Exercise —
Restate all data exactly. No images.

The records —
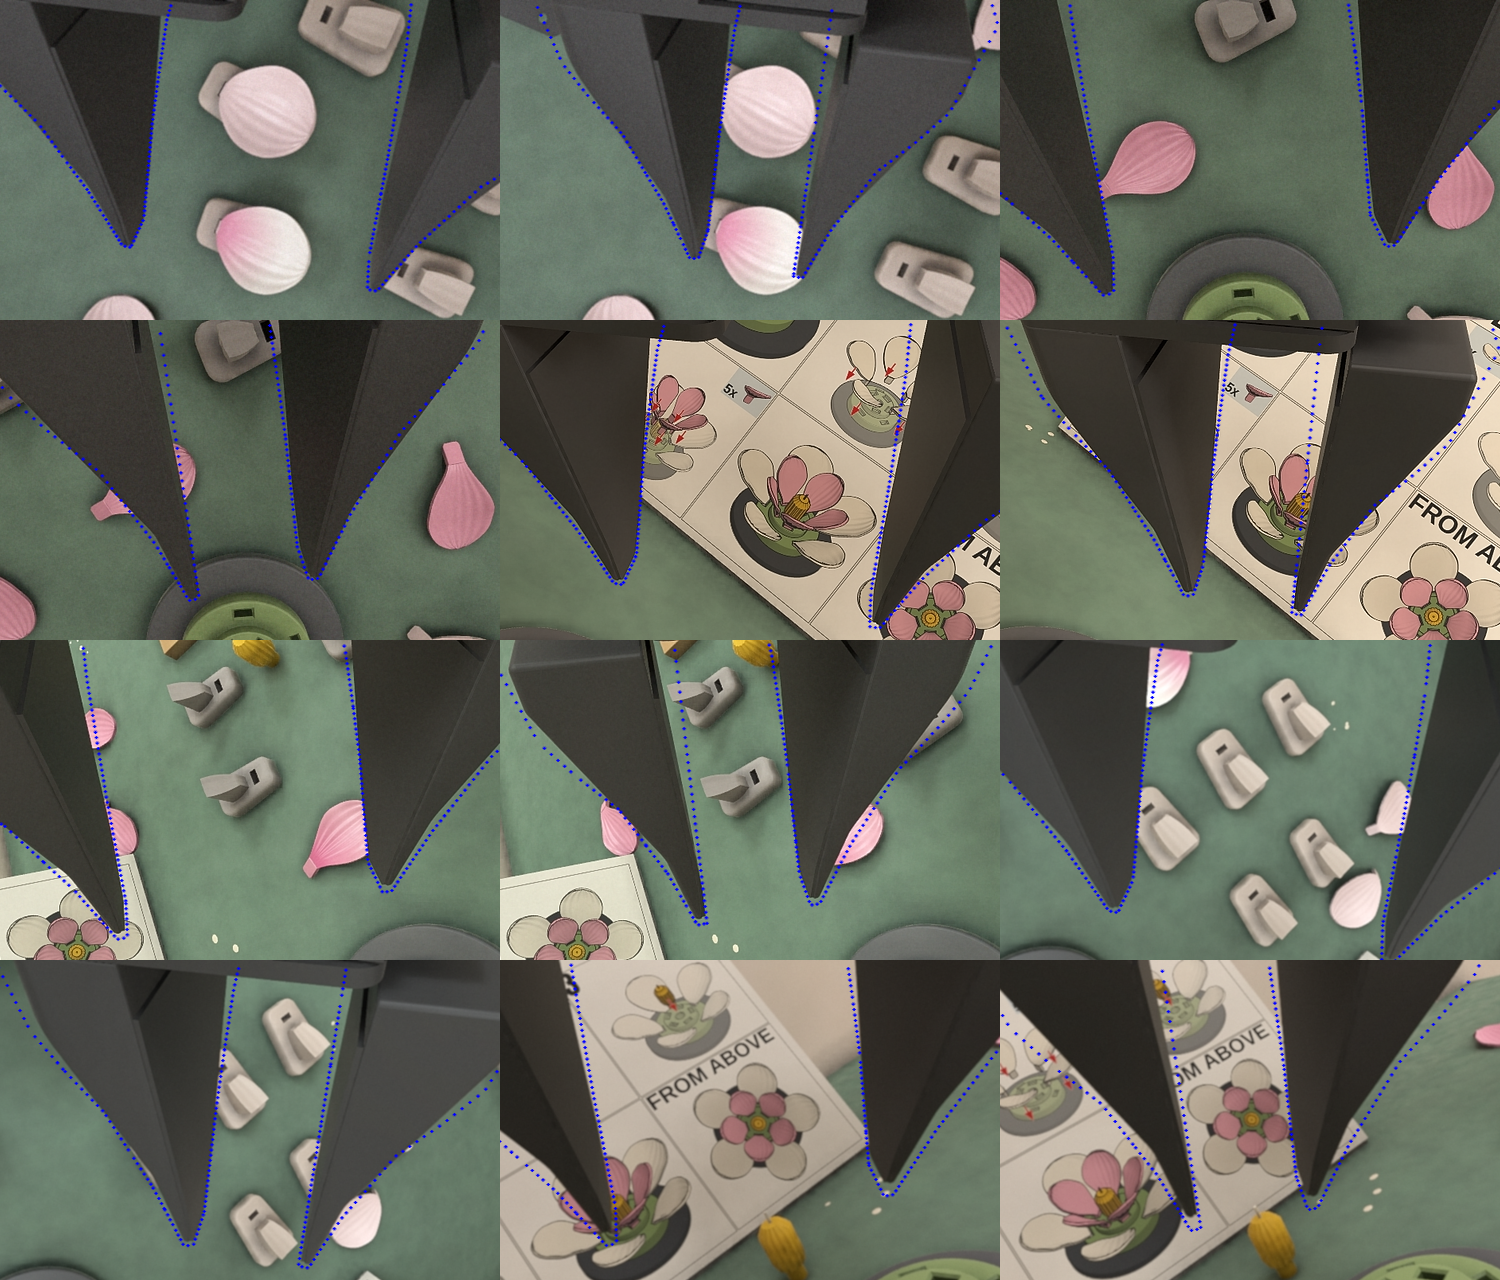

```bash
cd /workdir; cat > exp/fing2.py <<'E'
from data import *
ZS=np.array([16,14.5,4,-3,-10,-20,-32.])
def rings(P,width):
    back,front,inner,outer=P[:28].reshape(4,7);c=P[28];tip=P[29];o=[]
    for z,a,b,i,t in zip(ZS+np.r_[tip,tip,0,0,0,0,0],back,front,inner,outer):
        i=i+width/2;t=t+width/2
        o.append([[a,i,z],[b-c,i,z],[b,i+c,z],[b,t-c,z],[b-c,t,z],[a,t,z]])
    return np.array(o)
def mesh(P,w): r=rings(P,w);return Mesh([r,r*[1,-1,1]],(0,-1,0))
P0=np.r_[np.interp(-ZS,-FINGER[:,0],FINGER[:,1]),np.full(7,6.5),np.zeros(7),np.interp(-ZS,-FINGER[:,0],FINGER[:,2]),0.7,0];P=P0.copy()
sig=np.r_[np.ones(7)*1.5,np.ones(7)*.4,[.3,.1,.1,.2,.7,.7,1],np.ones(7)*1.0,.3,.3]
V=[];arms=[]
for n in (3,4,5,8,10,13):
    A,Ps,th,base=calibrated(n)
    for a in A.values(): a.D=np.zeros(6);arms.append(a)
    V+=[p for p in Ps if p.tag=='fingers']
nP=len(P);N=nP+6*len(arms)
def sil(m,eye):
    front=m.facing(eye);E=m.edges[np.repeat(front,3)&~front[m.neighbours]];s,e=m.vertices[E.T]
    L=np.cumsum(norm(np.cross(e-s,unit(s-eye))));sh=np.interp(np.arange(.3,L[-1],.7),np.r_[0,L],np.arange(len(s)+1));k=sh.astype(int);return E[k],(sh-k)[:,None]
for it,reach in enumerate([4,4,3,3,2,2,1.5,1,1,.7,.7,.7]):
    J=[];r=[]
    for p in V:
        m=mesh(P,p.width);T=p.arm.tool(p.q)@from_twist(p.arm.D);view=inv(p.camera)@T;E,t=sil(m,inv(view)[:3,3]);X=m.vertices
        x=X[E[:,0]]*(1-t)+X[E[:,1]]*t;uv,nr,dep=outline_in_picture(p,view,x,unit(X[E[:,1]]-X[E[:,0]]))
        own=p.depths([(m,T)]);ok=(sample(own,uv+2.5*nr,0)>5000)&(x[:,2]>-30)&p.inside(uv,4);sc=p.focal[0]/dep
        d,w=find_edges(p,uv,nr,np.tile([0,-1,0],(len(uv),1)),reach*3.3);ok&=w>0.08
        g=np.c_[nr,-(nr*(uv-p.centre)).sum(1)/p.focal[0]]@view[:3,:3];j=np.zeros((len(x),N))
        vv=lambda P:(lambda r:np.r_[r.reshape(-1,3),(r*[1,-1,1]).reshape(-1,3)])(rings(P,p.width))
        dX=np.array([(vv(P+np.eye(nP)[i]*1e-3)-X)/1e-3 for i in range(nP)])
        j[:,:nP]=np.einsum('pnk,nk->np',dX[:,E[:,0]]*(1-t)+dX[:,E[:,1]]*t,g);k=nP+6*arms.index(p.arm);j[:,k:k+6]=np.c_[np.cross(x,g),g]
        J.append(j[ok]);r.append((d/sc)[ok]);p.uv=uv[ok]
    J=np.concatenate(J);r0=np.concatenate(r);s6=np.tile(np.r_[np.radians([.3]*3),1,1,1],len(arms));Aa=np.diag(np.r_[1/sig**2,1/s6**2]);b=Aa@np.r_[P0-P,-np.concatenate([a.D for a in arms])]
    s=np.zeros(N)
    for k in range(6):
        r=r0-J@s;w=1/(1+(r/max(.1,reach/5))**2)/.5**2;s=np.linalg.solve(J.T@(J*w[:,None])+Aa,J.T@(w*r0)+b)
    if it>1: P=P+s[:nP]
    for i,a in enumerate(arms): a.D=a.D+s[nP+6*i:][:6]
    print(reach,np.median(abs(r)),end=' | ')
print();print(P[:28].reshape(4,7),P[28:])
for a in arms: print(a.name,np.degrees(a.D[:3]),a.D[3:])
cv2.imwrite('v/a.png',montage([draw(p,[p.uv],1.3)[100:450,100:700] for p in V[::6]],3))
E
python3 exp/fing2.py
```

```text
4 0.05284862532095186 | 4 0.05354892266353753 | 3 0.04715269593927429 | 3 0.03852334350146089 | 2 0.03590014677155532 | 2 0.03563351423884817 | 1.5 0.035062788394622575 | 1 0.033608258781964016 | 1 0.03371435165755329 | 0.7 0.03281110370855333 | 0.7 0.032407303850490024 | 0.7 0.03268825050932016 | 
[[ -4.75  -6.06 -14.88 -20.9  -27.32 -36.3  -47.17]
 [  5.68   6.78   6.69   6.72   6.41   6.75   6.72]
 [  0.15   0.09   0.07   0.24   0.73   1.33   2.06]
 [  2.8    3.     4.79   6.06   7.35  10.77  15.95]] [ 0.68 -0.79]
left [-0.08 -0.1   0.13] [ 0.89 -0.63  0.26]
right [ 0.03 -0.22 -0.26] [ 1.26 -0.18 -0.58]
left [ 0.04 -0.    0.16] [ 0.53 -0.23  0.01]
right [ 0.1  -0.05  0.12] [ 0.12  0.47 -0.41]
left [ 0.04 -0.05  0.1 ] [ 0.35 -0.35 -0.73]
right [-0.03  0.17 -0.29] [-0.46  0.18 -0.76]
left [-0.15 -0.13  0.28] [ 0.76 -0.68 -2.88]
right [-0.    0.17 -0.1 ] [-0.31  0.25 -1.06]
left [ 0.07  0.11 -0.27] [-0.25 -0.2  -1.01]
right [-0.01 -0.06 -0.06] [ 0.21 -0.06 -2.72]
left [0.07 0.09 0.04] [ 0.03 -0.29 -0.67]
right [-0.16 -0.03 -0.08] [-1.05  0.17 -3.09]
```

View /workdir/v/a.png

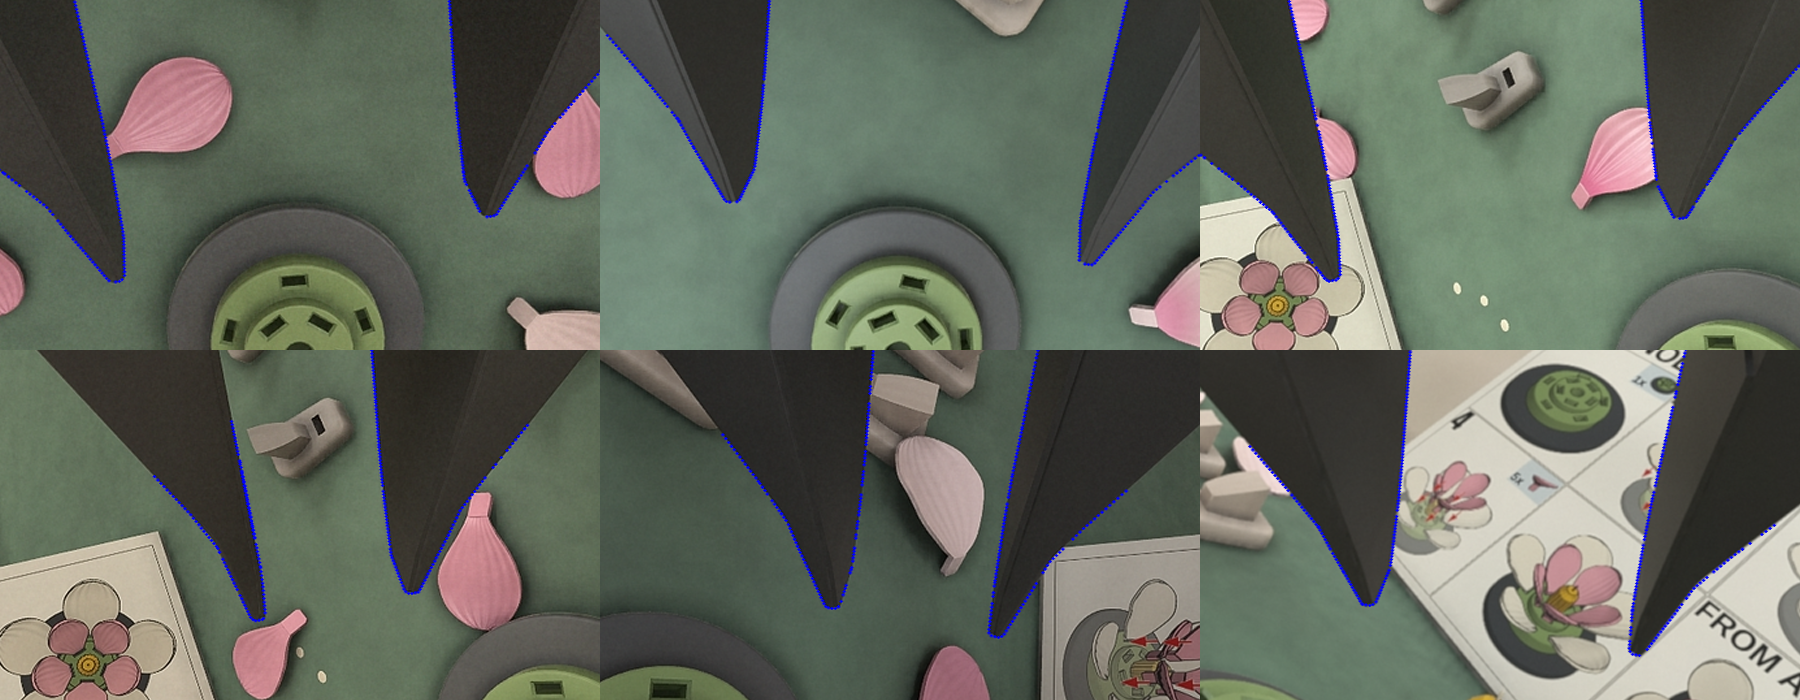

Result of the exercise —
```bash
cd /workdir; cat > exp/fing2.py <<'E'
from data import *
ZS=np.array([16,14.5,4,-3,-10,-20,-32.])
def rings(P,width):
    back,front,inner,outer=P[:28].reshape(4,7);c=P[28];tip=P[29];o=[]
    for z,a,b,i,t in zip(ZS+np.r_[tip,tip,0,0,0,0,0],back,front,inner,outer):
        i=i+width/2;t=t+width/2
        o.append([[a,i,z],[b-c,i,z],[b,i+c,z],[b,t-c,z],[b-c,t,z],[a,t,z]])
    return np.array(o)
def mesh(P,w): r=rings(P,w);return Mesh([r,r*[1,-1,1]],(0,-1,0))
P0=np.r_[np.interp(-ZS,-FINGER[:,0],FINGER[:,1]),np.full(7,6.5),np.zeros(7),np.interp(-ZS,-FINGER[:,0],FINGER[:,2]),0.7,0];P=P0.copy()
sig=np.r_[np.ones(7)*1.5,np.ones(7)*.4,[.3,.1,.1,.2,.7,.7,1],np.ones(7)*1.0,.3,.3]
V=[];arms=[]
for n in (3,4,5,8,10,13):
    A,Ps,th,base=calibrated(n)
    for a in A.values(): a.D=np.zeros(6);arms.append(a)
    V+=[p for p in Ps if p.tag=='fingers']
nP=len(P);N=nP+6*len(arms)
def sil(m,eye):
    front=m.facing(eye);E=m.edges[np.repeat(front,3)&~front[m.neighbours]];s,e=m.vertices[E.T]
    L=np.cumsum(norm(np.cross(e-s,unit(s-eye))));sh=np.interp(np.arange(.3,L[-1],.7),np.r_[0,L],np.arange(len(s)+1));k=sh.astype(int);return E[k],(sh-k)[:,None]
for it,reach in enumerate([4,4,3,3,2,2,1.5,1,1,.7,.7,.7]):
    J=[];r=[]
    for p in V:
        m=mesh(P,p.width);T=p.arm.tool(p.q)@from_twist(p.arm.D);view=inv(p.camera)@T;E,t=sil(m,inv(view)[:3,3]);X=m.vertices
        x=X[E[:,0]]*(1-t)+X[E[:,1]]*t;uv,nr,dep=outline_in_picture(p,view,x,unit(X[E[:,1]]-X[E[:,0]]))
        own=p.depths([(m,T)]);ok=(sample(own,uv+2.5*nr,0)>5000)&(x[:,2]>-30)&p.inside(uv,4);sc=p.focal[0]/dep
        d,w=find_edges(p,uv,nr,np.tile([0,-1,0],(len(uv),1)),reach*3.3);ok&=w>0.08
        g=np.c_[nr,-(nr*(uv-p.centre)).sum(1)/p.focal[0]]@view[:3,:3];j=np.zeros((len(x),N))
        vv=lambda P:(lambda r:np.r_[r.reshape(-1,3),(r*[1,-1,1]).reshape(-1,3)])(rings(P,p.width))
        dX=np.array([(vv(P+np.eye(nP)[i]*1e-3)-X)/1e-3 for i in range(nP)])
        j[:,:nP]=np.einsum('pnk,nk->np',dX[:,E[:,0]]*(1-t)+dX[:,E[:,1]]*t,g);k=nP+6*arms.index(p.arm);j[:,k:k+6]=np.c_[np.cross(x,g),g]
        J.append(j[ok]);r.append((d/sc)[ok]);p.uv=uv[ok]
    J=np.concatenate(J);r0=np.concatenate(r);s6=np.tile(np.r_[np.radians([.3]*3),1,1,1],len(arms));Aa=np.diag(np.r_[1/sig**2,1/s6**2]);b=Aa@np.r_[P0-P,-np.concatenate([a.D for a in arms])]
    s=np.zeros(N)
    for k in range(6):
        r=r0-J@s;w=1/(1+(r/max(.1,reach/5))**2)/.5**2;s=np.linalg.solve(J.T@(J*w[:,None])+Aa,J.T@(w*r0)+b)
    if it>1: P=P+s[:nP]
    for i,a in enumerate(arms): a.D=a.D+s[nP+6*i:][:6]
    print(reach,np.median(abs(r)),end=' | ')
print();print(P[:28].reshape(4,7),P[28:])
for a in arms: print(a.name,np.degrees(a.D[:3]),a.D[3:])
cv2.imwrite('v/a.png',montage([draw(p,[p.uv],1.3)[100:450,100:700] for p in V[::6]],3))
E
python3 exp/fing2.py
```

```text
4 0.05284862532095186 | 4 0.05354892266353753 | 3 0.04715269593927429 | 3 0.03852334350146089 | 2 0.03590014677155532 | 2 0.03563351423884817 | 1.5 0.035062788394622575 | 1 0.033608258781964016 | 1 0.03371435165755329 | 0.7 0.03281110370855333 | 0.7 0.032407303850490024 | 0.7 0.03268825050932016 | 
[[ -4.75  -6.06 -14.88 -20.9  -27.32 -36.3  -47.17]
 [  5.68   6.78   6.69   6.72   6.41   6.75   6.72]
 [  0.15   0.09   0.07   0.24   0.73   1.33   2.06]
 [  2.8    3.     4.79   6.06   7.35  10.77  15.95]] [ 0.68 -0.79]
left [-0.08 -0.1   0.13] [ 0.89 -0.63  0.26]
right [ 0.03 -0.22 -0.26] [ 1.26 -0.18 -0.58]
left [ 0.04 -0.    0.16] [ 0.53 -0.23  0.01]
right [ 0.1  -0.05  0.12] [ 0.12  0.47 -0.41]
left [ 0.04 -0.05  0.1 ] [ 0.35 -0.35 -0.73]
right [-0.03  0.17 -0.29] [-0.46  0.18 -0.76]
left [-0.15 -0.13  0.28] [ 0.76 -0.68 -2.88]
right [-0.    0.17 -0.1 ] [-0.31  0.25 -1.06]
left [ 0.07  0.11 -0.27] [-0.25 -0.2  -1.01]
right [-0.01 -0.06 -0.06] [ 0.21 -0.06 -2.72]
left [0.07 0.09 0.04] [ 0.03 -0.29 -0.67]
right [-0.16 -0.03 -0.08] [-1.05  0.17 -3.09]
```

View /workdir/v/a.png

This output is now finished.